Festival de Cinema de Veneza, A Herdade é um filme convincente e envolvente que lembra remotamente O Gigante

Uma espécie de caixa vazia entre a Espanha e os Estados Unidos. Para preencher uma lacuna absurda, uma obra de Portugal chega finalmente a concurso no Venezia 76


Sempre fomos privados de filmes portugueses. Se não fossem os meteoros típicos dos festivais Manuel De Oliveira, João César Monteiro, e recentemente Pedro Costa E Miguel Gomes, não saberíamos praticamente nada sobre a cultura cinematográfica deste país. Uma espécie de caixa vazia entre a Espanha e os Estados Unidos. Para colmatar uma lacuna absurda, aqui está uma Veneza 76em Competição, chega Na Herdade (em italiano O domínio).

Este não é o clássico filme grandiloquente que serve de caricatura de um festival taciturno. Mas antes uma solene epopeia familiar ligada à transformação de 50 anos de história da pátria que a acompanha: 14 mil hectares de arroz, trigo, milho, centeio a sul do Tejo. Massas de camponeses nos campos como em Século XXenormes fazendas até onde a vista alcança, e no centro o herdeiro da terra, o proprietário João Fernandes (um Albano Jeronimo monumental), rico proprietário de terras, calças enfiadas nas botas, cigarrilha acesa e ainda fumando entre os lábios (fuma com a careta de Clint Eastwood e é só por esta razão que gostamos muito dele), imediatamente adulto após um trágico prólogo que o vê como uma criança fugindo para uma ilhota fortificada em sua propriedade depois que seu pai o força a olhar para o corpo de seu irmão suicida pendurado de uma árvore. João é um cara alto, taciturno e de olhar determinado. Aparentemente correto e apreciado por seus funcionários, provavelmente com o hábito de não estar satisfeito sexualmente com sua esposa, sua filha e seu filho que realmente não parece ter a determinação de seu pai, ele é acompanhado por dois funcionários do governo. Desde A dieta de Salazar em 1973. Isto envolve declarar publicamente o apoio ao governo, particularmente à política colonial de Portugal em África.

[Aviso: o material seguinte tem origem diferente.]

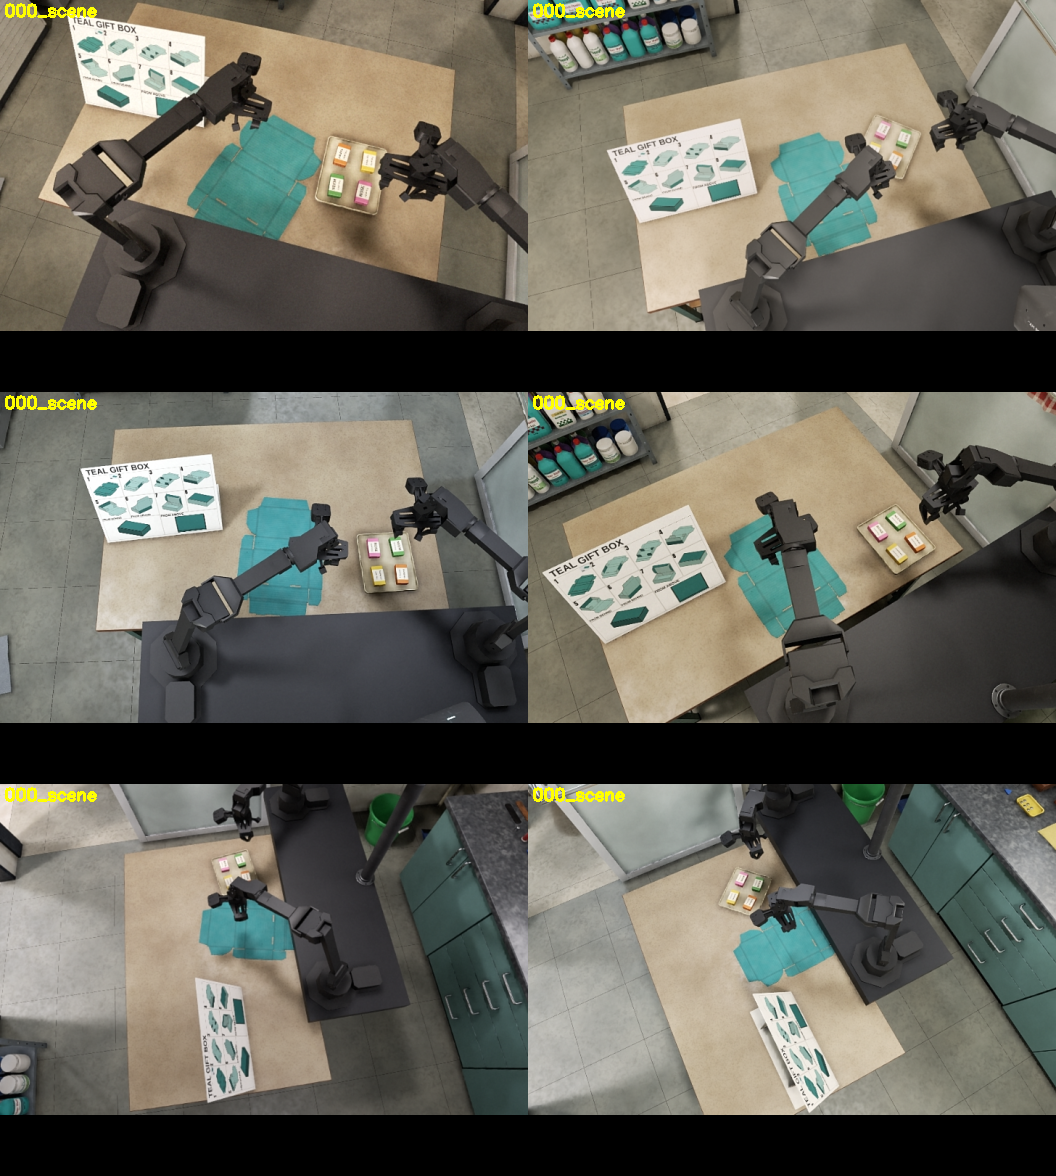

O homem recusa elegantemente o pedido urgente, confiando no seu sogro, um general do exército, embora o exército o faça pagar ao prender um valioso faz-tudo agrícola descoberto debaixo do colchão, cheio de materiais de propaganda comunista. Estamos, entre outras coisas, perto de Revolução dos Cravos (1974) e Fernandes encontra-se assim no auge da sua história familiar, no preciso momento em que as ideologias social-comunistas tentam penetrar até mesmo entre os trabalhadores dos seus campos. Mais um salto e chegamos a 1991. Fernandes já tem sessenta anos, os bancos devoraram terreno após terreno para saldar as suas dívidas, mas sobretudo o equilíbrio familiar (há um filho com a mulher do pai, braço direito que nunca conheceu o seu verdadeira paternidade) parece ruir e ruir completamente sob a total inépcia do filho Joaquim.

Um cinema em grande escala a do realizador Tiago Guedes (no seu terceiro filme e após várias séries televisivas) capaz de adoptar uma dialética forte e eficaz entre planos gerais e grandes planos, bem como a construção do espaço através de movimentos prolongados de câmara. Um cinema muitas vezes feito de silêncios e olhares explicativos, de uma presença preponderante e marcada de atores, de reconstrução histórica mínima e minimamente invasiva.

Um resultado convincente e envolvente, que lembra remotamente O gigante ou um western como Anthony Mann misturado com os tropos melódicos mais clássicos de traições, relações entre pais e filhos, laços de sangue. Em Na Herdade as páginas trágicas e políticas de um país são folheadas silenciosamente, enquanto a roupa suja da casa é lavada disruptivamente nas paredes privadas. Resumindo, um excelente título de competição, que alguns produtores de grandes marcas poderiam usurpar para fazer uma série de TV. Mesmo que o filme de Guedes seja extraordinário de assistir pela sua duração exponencial 164 minutos, de uma só vez, imerso na imensidão de uma natureza silenciosa e maravilhada, suspenso na flutuação do tempo, agarrado a um “mestre” progressista atípico do século que se passou. Entre as peças musicais ainda pouco conhecidas, está a mão do grande Parte Arvo. Produz, mas sobretudo cria a história e a filmagem, um pilar do cinema de arte português e europeu: Paulo Branco que fugiu do regime de Salazar nos anos sessenta e depois produziu, entre outros, os filmes de Assayas, Tanner, Schroeder, Wenders e até mesmo Cosmópolis de Cronenberg.